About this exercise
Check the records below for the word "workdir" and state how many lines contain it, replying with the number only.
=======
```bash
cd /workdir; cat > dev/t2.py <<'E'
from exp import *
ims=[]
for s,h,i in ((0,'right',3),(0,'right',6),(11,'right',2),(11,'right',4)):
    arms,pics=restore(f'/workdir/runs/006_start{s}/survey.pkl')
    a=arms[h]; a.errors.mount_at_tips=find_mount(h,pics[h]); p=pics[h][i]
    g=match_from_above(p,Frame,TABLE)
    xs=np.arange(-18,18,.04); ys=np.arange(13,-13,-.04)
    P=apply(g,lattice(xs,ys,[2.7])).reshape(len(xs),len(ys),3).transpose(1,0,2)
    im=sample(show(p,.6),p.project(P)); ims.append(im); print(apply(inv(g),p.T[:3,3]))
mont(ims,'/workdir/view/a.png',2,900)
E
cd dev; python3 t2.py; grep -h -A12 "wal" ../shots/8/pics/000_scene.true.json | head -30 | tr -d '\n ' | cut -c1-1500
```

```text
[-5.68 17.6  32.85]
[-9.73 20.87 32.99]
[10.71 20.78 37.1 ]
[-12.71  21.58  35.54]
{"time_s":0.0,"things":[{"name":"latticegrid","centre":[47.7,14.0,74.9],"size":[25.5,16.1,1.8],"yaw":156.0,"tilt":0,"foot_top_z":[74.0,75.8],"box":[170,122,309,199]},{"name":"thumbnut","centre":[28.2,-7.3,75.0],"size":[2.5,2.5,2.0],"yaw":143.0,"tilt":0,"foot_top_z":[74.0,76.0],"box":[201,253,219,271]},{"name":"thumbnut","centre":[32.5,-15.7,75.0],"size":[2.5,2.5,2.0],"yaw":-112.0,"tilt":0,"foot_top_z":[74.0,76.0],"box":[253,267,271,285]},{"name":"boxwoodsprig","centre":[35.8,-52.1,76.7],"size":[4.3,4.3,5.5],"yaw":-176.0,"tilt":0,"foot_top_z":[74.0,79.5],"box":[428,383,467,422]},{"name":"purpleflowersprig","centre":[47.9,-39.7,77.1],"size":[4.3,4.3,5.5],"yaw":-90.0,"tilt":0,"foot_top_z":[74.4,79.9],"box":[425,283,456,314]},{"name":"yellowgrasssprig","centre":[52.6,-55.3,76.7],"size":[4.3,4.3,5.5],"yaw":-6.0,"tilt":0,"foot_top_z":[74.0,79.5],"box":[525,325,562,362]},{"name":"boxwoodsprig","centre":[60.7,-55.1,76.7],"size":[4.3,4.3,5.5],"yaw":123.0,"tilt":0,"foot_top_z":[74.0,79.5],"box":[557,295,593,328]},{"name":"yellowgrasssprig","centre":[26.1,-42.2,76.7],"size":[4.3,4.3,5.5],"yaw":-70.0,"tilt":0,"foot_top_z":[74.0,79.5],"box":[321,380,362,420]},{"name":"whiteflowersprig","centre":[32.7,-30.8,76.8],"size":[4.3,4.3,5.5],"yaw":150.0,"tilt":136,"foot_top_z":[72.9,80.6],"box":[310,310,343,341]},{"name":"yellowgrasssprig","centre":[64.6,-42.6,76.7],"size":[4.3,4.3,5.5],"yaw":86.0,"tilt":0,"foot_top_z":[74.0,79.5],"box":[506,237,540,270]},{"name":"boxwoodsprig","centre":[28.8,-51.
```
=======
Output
3